Weight Watchers Zucchini Empanadas Recipe

An empanada is a type of pastry baked or fried in Hispanic cultures. The name comes from the Spanish verb empanar, and literally translates as “enbreaded”, that is, wrapped or coated in bread. Empanadas are made by folding dough over a stuffing, which may consist of meat, cheese, corn, or other ingredients. [Wikipedia]

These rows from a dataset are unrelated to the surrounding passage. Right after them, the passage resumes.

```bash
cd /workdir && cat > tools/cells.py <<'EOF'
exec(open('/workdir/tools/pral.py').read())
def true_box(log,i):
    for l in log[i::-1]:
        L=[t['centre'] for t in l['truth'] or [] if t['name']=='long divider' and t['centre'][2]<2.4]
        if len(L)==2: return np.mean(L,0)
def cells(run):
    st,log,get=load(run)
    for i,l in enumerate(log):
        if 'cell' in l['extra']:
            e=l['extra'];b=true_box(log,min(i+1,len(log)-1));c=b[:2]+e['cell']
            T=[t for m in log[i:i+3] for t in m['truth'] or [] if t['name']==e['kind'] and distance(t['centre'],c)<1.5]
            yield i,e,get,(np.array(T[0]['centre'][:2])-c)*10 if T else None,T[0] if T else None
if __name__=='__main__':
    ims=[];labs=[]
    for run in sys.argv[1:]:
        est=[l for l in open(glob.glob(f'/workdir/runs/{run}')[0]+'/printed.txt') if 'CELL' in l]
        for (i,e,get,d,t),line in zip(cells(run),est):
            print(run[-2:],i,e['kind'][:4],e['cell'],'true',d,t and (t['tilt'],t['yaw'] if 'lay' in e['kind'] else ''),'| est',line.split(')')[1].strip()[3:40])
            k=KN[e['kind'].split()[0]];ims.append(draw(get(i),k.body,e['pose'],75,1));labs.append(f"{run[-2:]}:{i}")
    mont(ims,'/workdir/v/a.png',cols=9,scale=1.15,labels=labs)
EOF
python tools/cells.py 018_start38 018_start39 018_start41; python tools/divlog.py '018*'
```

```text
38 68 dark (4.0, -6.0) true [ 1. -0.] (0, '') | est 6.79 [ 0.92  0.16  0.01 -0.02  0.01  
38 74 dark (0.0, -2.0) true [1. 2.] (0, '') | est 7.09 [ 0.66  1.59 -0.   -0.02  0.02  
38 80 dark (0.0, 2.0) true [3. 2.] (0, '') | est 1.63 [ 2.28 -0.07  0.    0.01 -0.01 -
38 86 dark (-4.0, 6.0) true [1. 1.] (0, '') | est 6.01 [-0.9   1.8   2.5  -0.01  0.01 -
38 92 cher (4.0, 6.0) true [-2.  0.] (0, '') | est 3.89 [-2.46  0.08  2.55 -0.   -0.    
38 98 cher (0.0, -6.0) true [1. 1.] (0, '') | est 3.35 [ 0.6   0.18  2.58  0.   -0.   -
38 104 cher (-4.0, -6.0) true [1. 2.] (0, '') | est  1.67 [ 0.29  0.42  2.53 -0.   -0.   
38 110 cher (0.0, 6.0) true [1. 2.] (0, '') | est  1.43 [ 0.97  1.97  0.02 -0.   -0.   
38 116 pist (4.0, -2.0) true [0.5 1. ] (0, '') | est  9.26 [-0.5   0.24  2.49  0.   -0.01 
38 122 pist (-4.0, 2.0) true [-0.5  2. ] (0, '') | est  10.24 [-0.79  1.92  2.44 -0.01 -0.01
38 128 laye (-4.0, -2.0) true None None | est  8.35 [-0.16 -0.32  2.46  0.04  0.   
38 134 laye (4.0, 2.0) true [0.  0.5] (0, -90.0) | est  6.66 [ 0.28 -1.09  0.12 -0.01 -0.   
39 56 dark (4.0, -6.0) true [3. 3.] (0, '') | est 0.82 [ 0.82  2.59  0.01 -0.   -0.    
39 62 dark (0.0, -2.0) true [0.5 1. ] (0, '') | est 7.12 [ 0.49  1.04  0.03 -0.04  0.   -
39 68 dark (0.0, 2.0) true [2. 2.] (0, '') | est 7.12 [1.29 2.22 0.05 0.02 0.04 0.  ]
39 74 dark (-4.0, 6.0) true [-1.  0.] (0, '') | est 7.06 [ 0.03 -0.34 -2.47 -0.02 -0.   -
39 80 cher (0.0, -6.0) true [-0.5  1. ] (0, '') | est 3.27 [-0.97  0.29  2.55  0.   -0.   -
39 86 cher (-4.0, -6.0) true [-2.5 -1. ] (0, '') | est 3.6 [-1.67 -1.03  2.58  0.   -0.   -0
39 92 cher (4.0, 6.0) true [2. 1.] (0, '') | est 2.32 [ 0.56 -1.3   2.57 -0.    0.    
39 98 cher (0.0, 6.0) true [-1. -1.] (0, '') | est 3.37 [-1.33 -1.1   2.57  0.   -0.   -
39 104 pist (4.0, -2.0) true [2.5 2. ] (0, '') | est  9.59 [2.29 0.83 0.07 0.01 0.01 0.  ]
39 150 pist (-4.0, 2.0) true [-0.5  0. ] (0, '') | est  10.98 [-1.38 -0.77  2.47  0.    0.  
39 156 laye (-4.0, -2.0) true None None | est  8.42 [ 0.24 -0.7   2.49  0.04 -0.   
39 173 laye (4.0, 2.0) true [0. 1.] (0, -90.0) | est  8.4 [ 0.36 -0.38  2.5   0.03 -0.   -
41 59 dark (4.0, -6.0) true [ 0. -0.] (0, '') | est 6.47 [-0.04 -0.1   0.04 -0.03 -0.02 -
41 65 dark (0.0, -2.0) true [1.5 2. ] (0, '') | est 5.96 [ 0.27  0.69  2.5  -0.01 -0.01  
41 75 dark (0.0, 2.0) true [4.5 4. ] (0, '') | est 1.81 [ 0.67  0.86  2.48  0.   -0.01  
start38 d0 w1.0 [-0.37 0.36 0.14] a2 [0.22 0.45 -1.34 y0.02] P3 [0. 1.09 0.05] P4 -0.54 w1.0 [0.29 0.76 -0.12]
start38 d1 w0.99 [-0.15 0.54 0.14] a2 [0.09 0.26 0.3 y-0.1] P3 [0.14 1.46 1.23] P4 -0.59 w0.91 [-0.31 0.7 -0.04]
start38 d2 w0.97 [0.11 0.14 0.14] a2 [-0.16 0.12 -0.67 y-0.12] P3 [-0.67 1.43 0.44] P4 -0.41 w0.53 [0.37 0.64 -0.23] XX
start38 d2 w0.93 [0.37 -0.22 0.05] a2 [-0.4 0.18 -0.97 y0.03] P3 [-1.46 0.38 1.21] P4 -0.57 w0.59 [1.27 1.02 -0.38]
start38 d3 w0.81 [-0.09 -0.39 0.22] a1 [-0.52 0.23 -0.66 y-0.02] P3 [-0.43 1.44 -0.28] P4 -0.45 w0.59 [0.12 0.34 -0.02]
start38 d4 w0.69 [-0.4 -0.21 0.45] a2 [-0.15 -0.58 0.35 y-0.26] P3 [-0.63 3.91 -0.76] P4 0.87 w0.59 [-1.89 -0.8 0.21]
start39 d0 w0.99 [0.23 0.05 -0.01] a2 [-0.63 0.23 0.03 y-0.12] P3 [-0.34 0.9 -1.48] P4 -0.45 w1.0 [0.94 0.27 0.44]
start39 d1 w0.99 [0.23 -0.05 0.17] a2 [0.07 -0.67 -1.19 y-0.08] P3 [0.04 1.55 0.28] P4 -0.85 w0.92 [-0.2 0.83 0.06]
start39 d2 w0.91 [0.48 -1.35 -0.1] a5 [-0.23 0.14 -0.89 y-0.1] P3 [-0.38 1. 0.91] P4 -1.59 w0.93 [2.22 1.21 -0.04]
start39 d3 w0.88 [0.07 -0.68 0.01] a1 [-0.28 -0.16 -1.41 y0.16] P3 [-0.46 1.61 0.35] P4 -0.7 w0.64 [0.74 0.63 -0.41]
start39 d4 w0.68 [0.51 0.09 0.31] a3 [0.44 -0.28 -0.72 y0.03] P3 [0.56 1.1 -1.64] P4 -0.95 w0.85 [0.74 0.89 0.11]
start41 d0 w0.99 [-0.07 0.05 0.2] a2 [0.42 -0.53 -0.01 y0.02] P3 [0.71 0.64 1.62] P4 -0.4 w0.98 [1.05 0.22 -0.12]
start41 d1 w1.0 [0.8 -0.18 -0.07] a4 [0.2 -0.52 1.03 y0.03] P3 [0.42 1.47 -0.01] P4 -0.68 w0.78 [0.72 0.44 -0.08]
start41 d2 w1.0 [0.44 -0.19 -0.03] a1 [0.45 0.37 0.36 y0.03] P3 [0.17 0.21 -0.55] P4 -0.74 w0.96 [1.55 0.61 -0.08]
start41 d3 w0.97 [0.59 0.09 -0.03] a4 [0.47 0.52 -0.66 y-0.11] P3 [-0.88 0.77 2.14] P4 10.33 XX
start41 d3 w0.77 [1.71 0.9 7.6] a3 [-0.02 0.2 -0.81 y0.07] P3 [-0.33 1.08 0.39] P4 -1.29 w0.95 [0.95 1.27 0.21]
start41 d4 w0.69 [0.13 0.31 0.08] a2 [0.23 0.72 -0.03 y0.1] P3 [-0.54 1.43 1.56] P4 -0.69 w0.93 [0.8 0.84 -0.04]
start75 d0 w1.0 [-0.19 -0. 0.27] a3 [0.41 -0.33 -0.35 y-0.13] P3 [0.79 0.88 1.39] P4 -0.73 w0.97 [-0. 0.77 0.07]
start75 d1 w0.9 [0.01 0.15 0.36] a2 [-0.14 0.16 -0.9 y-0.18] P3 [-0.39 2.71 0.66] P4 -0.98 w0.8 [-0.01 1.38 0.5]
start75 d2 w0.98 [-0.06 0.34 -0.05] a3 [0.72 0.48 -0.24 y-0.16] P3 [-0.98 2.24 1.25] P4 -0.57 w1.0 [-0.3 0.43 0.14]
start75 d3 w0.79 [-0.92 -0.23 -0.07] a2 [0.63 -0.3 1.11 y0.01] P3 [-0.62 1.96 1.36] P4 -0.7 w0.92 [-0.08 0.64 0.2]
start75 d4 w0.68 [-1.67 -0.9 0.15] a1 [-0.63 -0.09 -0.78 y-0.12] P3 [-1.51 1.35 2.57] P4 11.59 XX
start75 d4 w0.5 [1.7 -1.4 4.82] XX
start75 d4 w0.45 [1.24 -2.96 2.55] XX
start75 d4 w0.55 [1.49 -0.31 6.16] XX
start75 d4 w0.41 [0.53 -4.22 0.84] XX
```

WeightWatchers Zucchini Empanadas Recipe
 
An empanada is a type of pastry baked or fried in Hispanic cultures. The name comes from the Spanish verb empanar, and literally translates as "enbreaded", that is, wrapped or coated in bread. Empanadas are made by folding dough over a stuffing, which may consist of meat, cheese, corn, or other ingredients.
Author:
Recipe type: Appetizer
Cuisine: Mexican
Serves: 15 servings
Ingredients
  • 15 Whole-Wheat Empanada Dough disks
  • 1 large poblano chile
  • ½ cup finely chopped onion
  • 1 large garlic clove, finely minced
  • 1 cup finely chopped zucchini
  • ½ cup finely chopped red bell pepper
  • 1 cup finely chopped yellow squash
  • 1 cup fresh or frozen corn kernels, thawed
  • 1 Tbsp. extra-virgin olive oil
  • 2 Tbsp. mascarpone cheese, softened
  • 2 ounces queso fresco, crumbled (about ½ cup)
  • 2 ounces Cotija cheese, crumbled (about ½ cup)
  • 1 fresh thyme sprig
  • 1 tsp. ground cumin
  • ½ tsp. sea salt
  • ½ tsp. freshly ground black pepper
  • 1 large egg
  • 1 tsp. water
  • ½ tsp. cumin seeds (optional)
Instructions
  1. Preheat the broiler to high.
  2. Cut the chile in half lengthwise; discarding the membranes and seeds. Place the halves, skin sides up, on a foil-lined baking sheet; flattening with your hand.
  3. Broil for about 8 minutes or until blackened.
  4. Wrap the chile in foil and let stand for about 10 minutes. Peel and chop the chile.
  5. In a large nonstick skillet, heat the olive oil over medium-high heat.
  6. Add the bell pepper and onion; sauté for about 2 minutes or until the onion begins to soften.
  7. Add the garlic and sauté for about 30 seconds or until fragrant.
  8. Add the corn, squash, zucchini, thyme and cumin; sauté for about 2 more minutes or just until the vegetables are crisp-tender and bright.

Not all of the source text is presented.